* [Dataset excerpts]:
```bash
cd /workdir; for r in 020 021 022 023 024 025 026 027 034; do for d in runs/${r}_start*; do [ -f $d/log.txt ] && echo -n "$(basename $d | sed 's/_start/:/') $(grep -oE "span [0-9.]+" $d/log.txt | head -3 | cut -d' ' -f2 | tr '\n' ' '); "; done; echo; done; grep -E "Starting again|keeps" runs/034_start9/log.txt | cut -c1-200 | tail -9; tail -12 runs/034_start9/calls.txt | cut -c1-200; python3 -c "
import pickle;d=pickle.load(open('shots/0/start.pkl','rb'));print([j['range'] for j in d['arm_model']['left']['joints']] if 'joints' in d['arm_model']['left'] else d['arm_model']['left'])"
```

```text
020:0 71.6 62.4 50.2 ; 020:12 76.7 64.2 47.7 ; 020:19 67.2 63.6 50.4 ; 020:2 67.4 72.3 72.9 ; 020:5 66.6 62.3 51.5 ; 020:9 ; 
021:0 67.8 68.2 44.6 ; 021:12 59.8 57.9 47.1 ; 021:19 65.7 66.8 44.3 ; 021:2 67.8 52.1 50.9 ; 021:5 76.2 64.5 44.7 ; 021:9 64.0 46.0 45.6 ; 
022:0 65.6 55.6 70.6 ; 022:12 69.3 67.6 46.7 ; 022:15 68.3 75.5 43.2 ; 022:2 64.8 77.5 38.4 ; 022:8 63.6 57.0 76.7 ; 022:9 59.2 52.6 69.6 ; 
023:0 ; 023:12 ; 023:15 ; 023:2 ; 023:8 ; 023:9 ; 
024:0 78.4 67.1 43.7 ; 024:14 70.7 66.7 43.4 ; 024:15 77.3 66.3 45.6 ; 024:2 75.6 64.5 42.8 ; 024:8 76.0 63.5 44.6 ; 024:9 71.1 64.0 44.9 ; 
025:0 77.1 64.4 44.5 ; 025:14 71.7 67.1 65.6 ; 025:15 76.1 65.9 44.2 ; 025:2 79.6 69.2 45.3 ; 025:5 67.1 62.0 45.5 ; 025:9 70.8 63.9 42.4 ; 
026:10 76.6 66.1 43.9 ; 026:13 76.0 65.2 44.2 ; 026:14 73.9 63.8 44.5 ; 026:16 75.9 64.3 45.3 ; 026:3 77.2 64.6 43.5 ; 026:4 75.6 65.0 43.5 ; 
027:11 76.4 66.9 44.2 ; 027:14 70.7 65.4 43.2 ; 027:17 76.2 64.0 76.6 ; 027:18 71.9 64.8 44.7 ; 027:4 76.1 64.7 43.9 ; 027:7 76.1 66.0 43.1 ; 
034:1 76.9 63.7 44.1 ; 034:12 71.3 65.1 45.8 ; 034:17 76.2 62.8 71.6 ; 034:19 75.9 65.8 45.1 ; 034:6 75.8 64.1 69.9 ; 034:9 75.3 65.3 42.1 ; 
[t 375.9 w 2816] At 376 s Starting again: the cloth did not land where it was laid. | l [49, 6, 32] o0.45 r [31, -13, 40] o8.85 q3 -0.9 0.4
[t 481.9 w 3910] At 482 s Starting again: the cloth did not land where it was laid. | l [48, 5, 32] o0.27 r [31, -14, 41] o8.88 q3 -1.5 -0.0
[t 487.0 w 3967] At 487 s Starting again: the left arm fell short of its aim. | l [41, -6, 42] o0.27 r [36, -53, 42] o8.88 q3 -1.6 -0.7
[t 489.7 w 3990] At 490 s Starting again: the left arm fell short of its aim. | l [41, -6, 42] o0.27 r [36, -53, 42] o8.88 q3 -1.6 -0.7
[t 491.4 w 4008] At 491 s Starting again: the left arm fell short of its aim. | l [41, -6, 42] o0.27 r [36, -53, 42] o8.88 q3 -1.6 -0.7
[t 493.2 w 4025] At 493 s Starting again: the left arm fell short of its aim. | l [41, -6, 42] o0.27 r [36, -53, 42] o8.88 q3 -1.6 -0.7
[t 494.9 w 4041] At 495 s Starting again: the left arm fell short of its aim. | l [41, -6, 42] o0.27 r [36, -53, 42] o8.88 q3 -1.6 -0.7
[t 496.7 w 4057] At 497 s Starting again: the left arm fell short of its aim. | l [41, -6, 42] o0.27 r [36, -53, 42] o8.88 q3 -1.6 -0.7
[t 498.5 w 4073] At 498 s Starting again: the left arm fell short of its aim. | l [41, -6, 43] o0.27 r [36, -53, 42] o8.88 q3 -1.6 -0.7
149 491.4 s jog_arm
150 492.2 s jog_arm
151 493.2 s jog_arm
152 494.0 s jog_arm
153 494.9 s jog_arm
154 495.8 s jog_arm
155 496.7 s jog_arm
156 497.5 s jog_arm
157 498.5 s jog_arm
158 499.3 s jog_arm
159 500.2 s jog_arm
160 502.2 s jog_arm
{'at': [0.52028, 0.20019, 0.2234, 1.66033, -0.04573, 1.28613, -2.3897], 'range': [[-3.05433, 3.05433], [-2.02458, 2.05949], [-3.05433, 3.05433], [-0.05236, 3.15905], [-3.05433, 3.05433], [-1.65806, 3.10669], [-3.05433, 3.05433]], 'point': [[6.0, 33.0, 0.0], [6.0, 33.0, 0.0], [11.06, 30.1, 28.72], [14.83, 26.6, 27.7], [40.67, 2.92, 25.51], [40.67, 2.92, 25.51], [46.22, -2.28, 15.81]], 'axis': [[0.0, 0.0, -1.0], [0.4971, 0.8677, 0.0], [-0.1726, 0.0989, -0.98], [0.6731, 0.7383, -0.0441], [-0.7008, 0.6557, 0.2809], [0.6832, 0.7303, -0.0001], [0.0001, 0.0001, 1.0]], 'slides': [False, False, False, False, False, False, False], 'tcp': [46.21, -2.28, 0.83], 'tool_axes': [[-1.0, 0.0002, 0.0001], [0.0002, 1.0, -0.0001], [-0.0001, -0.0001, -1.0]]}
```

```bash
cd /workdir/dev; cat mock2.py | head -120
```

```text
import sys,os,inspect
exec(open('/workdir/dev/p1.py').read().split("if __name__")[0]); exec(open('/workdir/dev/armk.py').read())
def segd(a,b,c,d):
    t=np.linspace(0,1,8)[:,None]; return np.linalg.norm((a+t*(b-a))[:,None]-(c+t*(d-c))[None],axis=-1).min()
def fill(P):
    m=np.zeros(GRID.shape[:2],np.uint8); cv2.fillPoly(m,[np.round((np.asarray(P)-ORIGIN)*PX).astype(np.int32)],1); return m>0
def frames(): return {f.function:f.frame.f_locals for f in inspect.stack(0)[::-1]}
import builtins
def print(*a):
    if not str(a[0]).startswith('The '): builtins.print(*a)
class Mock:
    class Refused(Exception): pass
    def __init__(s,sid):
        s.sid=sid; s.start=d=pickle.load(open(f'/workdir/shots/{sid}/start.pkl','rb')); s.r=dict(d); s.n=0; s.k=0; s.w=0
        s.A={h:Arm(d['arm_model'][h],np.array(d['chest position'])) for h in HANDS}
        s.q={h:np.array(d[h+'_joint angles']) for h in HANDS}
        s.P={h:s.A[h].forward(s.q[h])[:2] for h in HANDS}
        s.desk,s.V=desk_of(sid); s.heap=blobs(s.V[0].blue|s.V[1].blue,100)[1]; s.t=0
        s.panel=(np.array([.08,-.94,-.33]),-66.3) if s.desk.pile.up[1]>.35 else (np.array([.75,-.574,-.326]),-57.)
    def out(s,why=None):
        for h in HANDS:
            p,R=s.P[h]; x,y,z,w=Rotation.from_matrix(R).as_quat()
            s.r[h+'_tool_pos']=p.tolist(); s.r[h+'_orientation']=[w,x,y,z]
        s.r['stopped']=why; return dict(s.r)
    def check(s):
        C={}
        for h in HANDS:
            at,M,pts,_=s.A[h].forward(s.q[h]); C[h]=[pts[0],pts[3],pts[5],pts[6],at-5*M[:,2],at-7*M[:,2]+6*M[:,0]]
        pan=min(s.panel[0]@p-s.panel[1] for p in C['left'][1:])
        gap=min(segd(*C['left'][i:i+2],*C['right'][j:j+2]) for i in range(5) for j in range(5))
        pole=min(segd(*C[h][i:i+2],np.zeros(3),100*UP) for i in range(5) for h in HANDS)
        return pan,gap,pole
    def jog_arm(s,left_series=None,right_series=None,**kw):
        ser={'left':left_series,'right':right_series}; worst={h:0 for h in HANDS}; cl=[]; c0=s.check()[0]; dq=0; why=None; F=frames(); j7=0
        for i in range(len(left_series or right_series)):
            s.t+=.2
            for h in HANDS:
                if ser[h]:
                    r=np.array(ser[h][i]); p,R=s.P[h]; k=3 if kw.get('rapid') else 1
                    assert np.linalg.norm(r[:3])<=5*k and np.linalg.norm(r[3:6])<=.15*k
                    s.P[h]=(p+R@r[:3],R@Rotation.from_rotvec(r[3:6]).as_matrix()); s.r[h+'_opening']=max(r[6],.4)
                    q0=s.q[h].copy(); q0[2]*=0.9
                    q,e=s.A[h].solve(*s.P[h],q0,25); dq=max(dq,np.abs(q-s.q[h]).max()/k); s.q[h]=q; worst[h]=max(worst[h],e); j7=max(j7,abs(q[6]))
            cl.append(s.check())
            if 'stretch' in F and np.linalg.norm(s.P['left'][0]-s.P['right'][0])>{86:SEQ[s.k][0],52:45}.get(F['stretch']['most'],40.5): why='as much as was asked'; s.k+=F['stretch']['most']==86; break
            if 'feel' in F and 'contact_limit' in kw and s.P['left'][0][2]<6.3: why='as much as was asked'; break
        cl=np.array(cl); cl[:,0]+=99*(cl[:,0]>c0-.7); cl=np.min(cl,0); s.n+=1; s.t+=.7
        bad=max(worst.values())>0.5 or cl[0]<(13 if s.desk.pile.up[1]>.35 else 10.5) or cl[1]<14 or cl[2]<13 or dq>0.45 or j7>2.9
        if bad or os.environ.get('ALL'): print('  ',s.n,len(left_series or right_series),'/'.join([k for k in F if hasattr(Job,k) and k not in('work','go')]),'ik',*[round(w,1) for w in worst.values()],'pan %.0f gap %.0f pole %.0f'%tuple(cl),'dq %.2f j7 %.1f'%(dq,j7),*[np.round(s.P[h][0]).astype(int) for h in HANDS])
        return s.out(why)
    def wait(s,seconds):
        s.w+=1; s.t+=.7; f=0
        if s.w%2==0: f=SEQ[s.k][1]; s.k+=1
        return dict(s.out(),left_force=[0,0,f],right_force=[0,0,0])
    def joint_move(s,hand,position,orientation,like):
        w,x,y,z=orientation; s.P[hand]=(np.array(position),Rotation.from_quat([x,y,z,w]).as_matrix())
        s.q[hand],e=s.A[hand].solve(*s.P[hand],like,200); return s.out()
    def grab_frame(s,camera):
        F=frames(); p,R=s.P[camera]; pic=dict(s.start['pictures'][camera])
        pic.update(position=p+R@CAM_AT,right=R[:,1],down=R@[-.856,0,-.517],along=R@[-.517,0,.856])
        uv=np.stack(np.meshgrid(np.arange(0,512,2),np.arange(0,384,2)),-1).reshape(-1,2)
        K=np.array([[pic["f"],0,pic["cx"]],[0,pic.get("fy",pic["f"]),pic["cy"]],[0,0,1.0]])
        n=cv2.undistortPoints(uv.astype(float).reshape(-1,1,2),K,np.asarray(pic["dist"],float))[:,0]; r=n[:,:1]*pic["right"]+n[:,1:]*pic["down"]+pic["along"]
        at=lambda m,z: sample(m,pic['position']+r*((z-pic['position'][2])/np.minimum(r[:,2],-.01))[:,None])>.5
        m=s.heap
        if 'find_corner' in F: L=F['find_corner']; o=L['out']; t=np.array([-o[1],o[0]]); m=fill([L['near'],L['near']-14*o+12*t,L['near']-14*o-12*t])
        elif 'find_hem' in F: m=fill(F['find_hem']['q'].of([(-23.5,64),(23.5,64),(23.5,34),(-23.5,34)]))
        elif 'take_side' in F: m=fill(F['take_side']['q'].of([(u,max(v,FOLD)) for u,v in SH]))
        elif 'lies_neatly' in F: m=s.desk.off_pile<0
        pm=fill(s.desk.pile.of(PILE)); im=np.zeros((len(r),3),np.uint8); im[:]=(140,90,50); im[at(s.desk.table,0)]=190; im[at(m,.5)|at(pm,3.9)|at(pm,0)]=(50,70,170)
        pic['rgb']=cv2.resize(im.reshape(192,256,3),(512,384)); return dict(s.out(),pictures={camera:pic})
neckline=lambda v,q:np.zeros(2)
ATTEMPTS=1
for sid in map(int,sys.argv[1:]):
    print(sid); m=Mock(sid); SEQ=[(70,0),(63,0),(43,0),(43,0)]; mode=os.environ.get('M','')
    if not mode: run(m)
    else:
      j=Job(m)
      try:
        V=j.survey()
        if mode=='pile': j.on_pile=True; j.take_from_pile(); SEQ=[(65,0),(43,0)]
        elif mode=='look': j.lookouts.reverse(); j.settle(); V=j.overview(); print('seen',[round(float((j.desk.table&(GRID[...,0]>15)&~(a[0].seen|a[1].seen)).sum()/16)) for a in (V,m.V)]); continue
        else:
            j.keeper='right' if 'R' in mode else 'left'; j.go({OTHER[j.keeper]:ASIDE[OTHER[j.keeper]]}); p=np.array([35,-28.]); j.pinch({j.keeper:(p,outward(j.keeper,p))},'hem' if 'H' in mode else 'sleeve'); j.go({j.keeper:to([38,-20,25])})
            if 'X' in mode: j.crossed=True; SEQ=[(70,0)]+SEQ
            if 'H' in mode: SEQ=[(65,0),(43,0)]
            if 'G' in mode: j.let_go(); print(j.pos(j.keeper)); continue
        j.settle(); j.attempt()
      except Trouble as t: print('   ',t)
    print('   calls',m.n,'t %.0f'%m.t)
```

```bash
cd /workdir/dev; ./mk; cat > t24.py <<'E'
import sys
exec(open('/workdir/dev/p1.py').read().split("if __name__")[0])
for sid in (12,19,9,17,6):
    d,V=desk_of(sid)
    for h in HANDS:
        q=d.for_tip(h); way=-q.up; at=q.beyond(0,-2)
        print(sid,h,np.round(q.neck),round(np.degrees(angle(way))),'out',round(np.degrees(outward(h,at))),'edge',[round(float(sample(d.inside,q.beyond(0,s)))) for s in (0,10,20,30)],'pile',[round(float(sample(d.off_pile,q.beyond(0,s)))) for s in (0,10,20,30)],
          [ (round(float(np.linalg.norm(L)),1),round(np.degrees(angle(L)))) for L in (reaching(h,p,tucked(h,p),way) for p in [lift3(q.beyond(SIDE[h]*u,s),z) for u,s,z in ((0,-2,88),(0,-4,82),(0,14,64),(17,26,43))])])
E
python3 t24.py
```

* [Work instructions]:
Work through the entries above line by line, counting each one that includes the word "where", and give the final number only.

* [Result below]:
2